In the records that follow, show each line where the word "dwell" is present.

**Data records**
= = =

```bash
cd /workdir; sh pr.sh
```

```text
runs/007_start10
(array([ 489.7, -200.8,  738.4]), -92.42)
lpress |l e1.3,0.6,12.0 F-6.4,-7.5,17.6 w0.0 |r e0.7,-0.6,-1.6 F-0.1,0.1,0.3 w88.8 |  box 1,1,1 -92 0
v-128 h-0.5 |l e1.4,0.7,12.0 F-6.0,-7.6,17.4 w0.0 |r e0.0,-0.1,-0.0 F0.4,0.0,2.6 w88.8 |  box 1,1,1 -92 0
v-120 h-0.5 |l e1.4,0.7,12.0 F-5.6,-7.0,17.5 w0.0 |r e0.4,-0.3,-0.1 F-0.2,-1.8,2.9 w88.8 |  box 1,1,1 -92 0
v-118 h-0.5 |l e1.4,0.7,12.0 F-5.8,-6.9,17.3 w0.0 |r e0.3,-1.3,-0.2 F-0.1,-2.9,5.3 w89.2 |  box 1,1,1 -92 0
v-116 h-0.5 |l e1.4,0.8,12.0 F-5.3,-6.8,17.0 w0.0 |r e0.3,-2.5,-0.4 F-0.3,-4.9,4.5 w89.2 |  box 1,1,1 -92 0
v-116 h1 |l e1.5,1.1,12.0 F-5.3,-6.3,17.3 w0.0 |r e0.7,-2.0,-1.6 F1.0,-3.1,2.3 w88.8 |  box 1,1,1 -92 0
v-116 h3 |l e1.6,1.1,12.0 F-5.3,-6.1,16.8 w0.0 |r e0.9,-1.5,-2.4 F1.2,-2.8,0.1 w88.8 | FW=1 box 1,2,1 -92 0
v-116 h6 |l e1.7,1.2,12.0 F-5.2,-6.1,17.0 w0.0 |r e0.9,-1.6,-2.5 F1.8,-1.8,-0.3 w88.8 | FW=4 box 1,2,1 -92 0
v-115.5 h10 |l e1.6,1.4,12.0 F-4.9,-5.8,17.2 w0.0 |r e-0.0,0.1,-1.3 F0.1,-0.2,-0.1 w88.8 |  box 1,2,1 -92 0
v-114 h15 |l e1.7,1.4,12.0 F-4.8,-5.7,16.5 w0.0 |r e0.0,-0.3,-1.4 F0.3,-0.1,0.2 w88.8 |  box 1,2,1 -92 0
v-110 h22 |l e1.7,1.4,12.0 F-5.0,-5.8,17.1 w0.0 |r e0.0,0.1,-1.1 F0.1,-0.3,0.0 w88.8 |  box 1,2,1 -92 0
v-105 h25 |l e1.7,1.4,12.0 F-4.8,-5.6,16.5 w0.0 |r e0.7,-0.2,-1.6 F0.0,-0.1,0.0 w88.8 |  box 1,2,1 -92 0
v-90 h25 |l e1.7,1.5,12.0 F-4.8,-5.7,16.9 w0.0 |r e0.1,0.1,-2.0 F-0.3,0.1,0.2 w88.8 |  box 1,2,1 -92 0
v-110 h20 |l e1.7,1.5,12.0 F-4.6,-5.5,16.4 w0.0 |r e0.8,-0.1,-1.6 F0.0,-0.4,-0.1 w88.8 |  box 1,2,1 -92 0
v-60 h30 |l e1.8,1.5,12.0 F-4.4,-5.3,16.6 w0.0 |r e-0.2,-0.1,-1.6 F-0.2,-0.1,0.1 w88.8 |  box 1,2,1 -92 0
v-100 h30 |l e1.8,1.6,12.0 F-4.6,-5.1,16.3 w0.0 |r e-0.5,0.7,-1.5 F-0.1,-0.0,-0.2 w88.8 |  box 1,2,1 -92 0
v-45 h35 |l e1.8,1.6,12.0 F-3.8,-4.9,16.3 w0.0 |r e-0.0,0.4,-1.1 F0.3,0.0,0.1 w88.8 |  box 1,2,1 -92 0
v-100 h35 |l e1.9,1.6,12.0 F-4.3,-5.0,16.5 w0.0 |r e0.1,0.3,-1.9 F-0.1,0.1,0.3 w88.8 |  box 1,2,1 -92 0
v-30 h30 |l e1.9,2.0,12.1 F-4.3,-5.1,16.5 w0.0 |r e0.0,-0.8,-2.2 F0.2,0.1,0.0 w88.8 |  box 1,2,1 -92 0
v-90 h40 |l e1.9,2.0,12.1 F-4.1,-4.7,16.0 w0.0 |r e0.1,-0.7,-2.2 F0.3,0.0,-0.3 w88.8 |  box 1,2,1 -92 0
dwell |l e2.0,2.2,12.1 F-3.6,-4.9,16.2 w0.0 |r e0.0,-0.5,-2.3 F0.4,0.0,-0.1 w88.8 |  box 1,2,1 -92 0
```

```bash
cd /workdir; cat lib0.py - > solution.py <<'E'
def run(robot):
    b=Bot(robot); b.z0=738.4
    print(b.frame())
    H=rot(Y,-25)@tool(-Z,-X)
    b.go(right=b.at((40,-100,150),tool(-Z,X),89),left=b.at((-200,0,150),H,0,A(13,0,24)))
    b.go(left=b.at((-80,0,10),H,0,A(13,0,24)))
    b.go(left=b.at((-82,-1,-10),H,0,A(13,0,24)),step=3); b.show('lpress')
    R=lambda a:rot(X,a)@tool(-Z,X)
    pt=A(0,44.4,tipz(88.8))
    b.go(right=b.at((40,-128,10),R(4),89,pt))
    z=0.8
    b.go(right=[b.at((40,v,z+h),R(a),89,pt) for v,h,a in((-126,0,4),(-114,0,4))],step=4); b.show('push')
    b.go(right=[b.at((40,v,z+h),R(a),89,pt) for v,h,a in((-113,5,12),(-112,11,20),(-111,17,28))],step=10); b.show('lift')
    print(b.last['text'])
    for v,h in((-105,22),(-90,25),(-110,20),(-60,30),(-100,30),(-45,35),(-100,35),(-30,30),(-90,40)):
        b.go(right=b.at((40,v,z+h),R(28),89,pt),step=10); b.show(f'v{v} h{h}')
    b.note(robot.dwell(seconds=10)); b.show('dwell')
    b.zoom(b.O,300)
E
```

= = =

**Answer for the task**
dwell |l e2.0,2.2,12.1 F-3.6,-4.9,16.2 w0.0 |r e0.0,-0.5,-2.3 F0.4,0.0,-0.1 w88.8 |  box 1,2,1 -92 0
    b.note(robot.dwell(seconds=10)); b.show('dwell')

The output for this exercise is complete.